One of the unanswered questions about the schism in SC was when the turning point occurred. At what point did the diocesan leadership decide on schism? We still do not have enough evidence to answer this question definitely. However, my best guess at this time is the turning point occurred between the Robinson affair of the summer of 2003 and the formation of the bishop's search committee in May of 2004. We have sworn testimony in court that by the time the search committee went to work looking for a new bishop it wanted one to lead the diocese out of the national church. In the end, the committee united around Mark Lawrence, who had made a name for himself speaking out against the affirmation of Robinson. (In 2003 the General Convention affirmed Gene Robinson as bishop of New Hampshire, the first openly non-celibate homosexual person to be named a bishop. In SC, a diocesan convention met and nullified recognition of this.)

Lawrence was consecrated bishop in January of 2008. The schism occurred four, nearly five, years later. Why did it take so long? I think it was a combination of factors. I see three periods in the Lawrence episcopate leading to the schism. The first was 2008-2009. In this he bonded himself to the majority of people in the diocese. He had to have time to get to know the diocese and for the people to get to know him. The second was 2009-2010. In this he called frequent meetings of the diocesan convention that did two big things: declared the sovereignty of the diocese and revoked diocesan accession to the canons of the Episcopal Church. The third period was 2011-2012, the putting into effect of the schism. 

In September of 2012, the Disciplinary Board for Bishops voted that Bishop Lawrence had abandoned the church primarily by issuing quit claim deed to all local parishes. This was in disregard of the Dennis Canon of TEC that required all local properties to be held in trust for the Episcopal Church and its local diocese. He had given out the deeds in 2011.

Everyone knew that the General Convention of 2012 was likely to adopt new liturgies for the blessing of same-sex unions. The leaders in SC spent the first half of the year rousing the diocese to oppose the national church, something that by this point was not hard to do. The bishop and the delegates from SC went to the GC with a pre-made plan to stage a dramatic walk-out when the controversial resolutions passed. After the convention, apparently the diocesan leaders met in secret to formulate the break. Long story short, on Oct. 2, 2012, the Standing Committee, upon the authority they believed they had from the bishop, voted secretly to disaffiliate the diocese from the Episcopal Church if the church took any action of any kind against Lawrence. It was the issue of homosexuality at the 2012 GC that presented the stage for the schism.

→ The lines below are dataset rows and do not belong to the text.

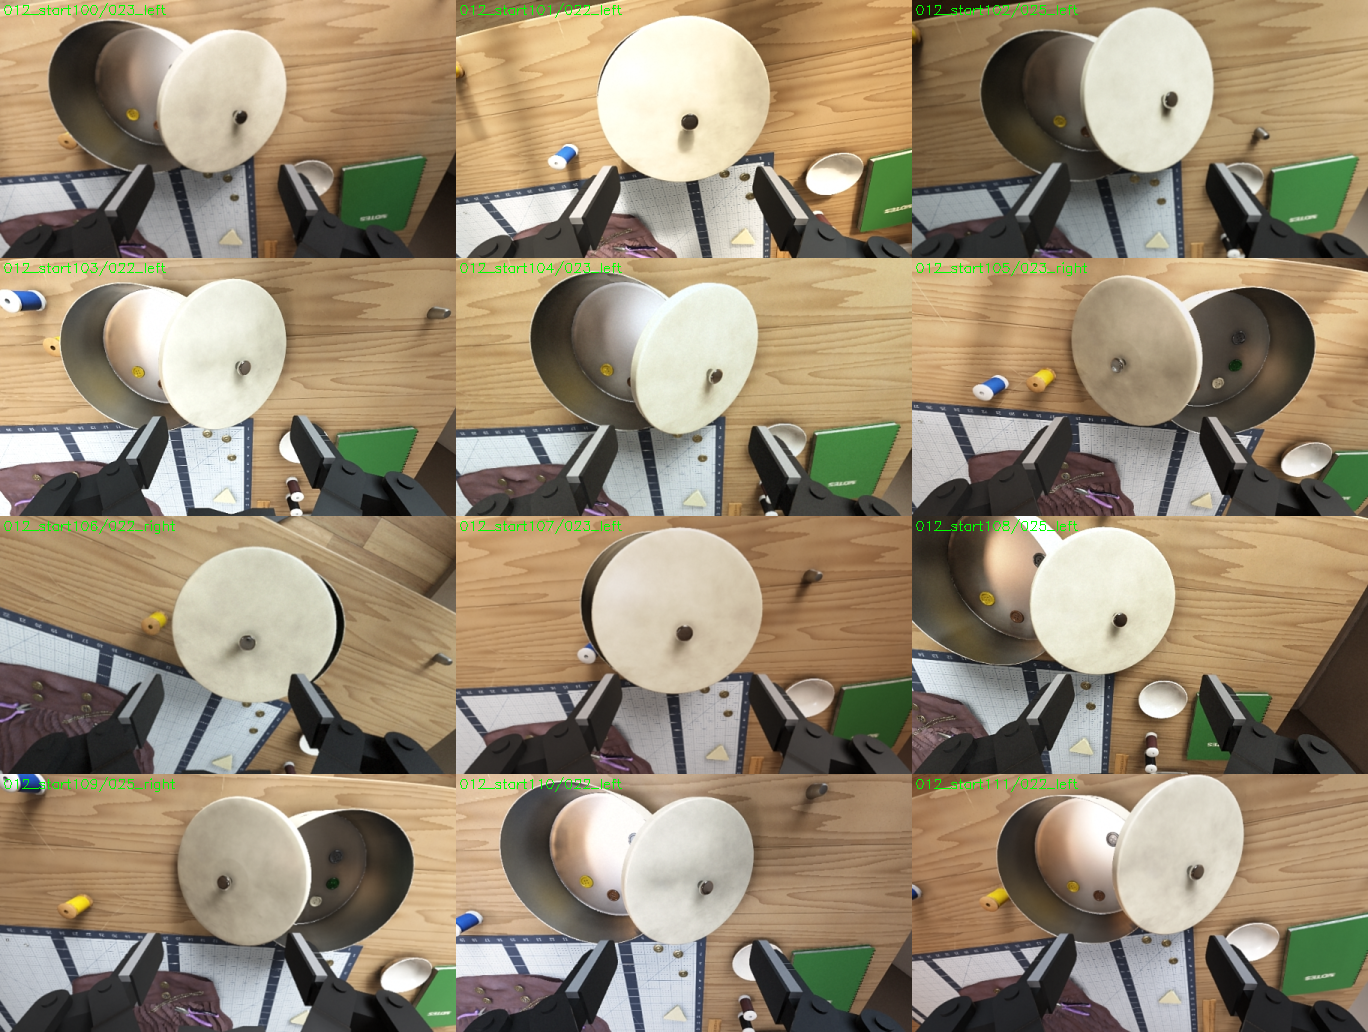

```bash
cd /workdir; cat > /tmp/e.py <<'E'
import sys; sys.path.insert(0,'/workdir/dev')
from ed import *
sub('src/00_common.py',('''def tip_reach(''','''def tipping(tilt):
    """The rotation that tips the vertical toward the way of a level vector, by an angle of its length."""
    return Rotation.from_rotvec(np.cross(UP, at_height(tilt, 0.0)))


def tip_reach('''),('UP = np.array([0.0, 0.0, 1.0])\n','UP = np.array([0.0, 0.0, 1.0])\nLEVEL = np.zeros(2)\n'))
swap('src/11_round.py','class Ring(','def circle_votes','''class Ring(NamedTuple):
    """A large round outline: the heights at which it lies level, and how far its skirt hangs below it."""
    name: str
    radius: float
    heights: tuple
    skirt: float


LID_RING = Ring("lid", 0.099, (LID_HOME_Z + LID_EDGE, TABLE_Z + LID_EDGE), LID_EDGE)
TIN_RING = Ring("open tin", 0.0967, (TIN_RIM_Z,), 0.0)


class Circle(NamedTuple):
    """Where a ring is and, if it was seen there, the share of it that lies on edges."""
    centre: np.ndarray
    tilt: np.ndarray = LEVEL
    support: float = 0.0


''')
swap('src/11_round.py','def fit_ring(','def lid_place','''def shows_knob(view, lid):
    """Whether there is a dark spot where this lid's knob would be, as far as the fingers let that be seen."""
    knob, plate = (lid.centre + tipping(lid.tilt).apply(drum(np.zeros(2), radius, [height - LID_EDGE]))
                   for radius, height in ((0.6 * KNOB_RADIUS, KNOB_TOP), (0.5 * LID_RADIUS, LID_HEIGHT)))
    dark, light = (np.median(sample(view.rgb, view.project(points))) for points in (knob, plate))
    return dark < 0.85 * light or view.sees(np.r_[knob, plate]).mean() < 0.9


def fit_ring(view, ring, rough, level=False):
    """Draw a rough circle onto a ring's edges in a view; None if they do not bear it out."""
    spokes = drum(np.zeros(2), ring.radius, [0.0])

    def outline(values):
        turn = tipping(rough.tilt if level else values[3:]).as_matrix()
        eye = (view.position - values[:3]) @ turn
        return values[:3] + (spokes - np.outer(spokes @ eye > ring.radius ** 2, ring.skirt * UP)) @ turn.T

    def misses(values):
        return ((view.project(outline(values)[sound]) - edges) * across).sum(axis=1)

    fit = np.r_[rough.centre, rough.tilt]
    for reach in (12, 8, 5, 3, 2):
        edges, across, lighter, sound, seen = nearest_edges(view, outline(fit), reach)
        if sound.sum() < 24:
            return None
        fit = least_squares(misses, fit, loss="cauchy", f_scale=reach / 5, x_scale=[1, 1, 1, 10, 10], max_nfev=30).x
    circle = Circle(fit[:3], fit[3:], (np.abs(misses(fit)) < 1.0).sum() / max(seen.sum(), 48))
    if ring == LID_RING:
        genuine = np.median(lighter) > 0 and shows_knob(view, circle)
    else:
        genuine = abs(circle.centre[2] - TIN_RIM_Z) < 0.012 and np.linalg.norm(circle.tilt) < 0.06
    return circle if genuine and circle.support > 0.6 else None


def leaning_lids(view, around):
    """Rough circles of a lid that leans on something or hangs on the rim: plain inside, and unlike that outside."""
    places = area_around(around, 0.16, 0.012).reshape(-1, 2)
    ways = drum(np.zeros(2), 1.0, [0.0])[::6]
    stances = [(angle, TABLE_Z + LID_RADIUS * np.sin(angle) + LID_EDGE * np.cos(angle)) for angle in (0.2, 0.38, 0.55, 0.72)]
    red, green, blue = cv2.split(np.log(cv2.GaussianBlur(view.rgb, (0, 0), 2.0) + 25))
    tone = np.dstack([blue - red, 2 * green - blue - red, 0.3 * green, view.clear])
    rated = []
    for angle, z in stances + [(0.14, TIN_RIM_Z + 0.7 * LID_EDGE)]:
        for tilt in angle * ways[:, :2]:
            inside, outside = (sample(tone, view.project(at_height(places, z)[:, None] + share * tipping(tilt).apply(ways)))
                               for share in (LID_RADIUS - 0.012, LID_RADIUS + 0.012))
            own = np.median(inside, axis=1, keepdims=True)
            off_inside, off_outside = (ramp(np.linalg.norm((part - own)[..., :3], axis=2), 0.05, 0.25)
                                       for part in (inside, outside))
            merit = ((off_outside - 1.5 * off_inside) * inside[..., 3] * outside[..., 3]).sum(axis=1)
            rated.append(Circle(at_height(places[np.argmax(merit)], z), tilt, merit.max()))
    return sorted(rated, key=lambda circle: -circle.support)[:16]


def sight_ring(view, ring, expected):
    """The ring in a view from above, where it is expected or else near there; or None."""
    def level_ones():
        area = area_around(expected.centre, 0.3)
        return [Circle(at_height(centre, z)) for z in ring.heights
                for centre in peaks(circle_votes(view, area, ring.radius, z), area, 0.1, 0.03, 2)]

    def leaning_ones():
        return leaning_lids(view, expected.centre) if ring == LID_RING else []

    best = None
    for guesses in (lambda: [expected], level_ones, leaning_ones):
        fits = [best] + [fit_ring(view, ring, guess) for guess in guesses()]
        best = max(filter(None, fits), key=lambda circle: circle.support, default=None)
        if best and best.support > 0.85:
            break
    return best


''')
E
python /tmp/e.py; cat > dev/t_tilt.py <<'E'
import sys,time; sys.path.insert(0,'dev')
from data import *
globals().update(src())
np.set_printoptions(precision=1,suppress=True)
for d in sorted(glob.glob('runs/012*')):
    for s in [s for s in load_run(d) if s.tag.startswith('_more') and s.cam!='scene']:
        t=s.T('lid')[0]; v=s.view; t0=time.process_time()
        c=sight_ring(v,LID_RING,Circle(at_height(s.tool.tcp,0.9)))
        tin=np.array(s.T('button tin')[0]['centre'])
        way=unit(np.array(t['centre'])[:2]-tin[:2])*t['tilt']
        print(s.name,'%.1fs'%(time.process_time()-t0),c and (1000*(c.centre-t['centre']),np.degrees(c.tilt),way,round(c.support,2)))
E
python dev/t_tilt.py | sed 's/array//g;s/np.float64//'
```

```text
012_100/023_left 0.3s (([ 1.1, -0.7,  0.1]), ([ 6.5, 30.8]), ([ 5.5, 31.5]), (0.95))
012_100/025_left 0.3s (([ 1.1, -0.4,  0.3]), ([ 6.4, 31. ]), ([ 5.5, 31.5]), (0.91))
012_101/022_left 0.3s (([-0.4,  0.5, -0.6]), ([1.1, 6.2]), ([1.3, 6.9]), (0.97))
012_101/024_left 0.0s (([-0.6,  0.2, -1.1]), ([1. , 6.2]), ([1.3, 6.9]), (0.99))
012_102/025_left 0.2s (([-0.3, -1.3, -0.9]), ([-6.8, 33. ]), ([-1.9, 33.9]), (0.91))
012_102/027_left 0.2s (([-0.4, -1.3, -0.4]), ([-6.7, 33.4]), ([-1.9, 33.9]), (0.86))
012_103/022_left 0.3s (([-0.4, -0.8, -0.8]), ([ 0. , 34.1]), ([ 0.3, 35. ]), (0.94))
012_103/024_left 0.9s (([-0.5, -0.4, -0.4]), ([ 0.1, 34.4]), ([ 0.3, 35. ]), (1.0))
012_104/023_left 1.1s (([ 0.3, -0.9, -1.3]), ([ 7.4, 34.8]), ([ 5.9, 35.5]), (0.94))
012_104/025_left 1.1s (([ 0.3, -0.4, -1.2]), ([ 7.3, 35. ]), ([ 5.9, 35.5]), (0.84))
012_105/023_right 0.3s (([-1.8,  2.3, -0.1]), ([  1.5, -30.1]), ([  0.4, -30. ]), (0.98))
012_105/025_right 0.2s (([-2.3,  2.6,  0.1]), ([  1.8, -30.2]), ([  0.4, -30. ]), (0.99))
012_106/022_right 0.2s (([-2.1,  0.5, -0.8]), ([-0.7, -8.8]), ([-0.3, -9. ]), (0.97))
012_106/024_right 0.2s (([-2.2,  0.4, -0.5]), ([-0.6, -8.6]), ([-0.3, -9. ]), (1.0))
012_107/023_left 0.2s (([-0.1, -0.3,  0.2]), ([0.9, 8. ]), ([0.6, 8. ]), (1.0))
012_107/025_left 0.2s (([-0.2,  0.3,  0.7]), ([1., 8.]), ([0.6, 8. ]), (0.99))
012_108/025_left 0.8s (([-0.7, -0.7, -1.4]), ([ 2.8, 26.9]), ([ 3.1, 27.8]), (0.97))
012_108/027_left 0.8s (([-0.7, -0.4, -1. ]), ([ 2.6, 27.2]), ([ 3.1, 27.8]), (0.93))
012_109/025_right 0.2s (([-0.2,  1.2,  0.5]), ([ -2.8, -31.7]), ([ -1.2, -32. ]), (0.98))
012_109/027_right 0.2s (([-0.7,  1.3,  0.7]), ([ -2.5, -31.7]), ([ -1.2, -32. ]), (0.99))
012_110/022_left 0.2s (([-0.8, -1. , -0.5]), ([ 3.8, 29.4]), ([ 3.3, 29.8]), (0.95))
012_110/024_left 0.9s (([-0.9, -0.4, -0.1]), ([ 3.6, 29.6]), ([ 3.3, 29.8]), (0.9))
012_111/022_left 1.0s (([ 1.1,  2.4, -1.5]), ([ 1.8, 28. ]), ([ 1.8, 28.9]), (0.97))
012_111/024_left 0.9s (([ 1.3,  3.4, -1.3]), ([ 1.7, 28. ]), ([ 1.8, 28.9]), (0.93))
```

So, the issue of the interface between the church and homosexuality percolated up in the 1980's, just at the time a strongly Evangelical bishop was leading the Diocese of South Carolina. He set a tone of criticism of the national church, particularly on issues of sexuality. He brought in like-minded clergy. In SC, hostility to the Episcopal Church grew in the 1990's as the national church moved ever closer to rights and inclusion of non-celibate homosexuals. The crescendo was the Robinson affair in 2003. Apparently soon after this, the attitude among the leadership in SC was set toward secession. If this theory is true, Bishop Lawrence was the executor and not the creator of the schism. We simply do not have enough evidence at this point to say conclusively what happened among the diocesan leaders right after Robinson. We do know, however, there was deep hostility to the national church, among diocesan leaders, by 2008.

The evidence we do have is clear that it was the issue of homosexuality that drove the wedge between the majority of clergy and laity of the diocese of South Carolina and the Episcopal Church. The other dioceses in the southeastern U.S. did not move to schism because they had leadership that was more broad minded about the institution of the national church. They were more accepting and less judgmental about the views of others. The schism in SC was from the top down, not from the bottom up. The crucial factor was leadership. The uniqueness of the schism in SC meant the uniqueness of the leadership in SC.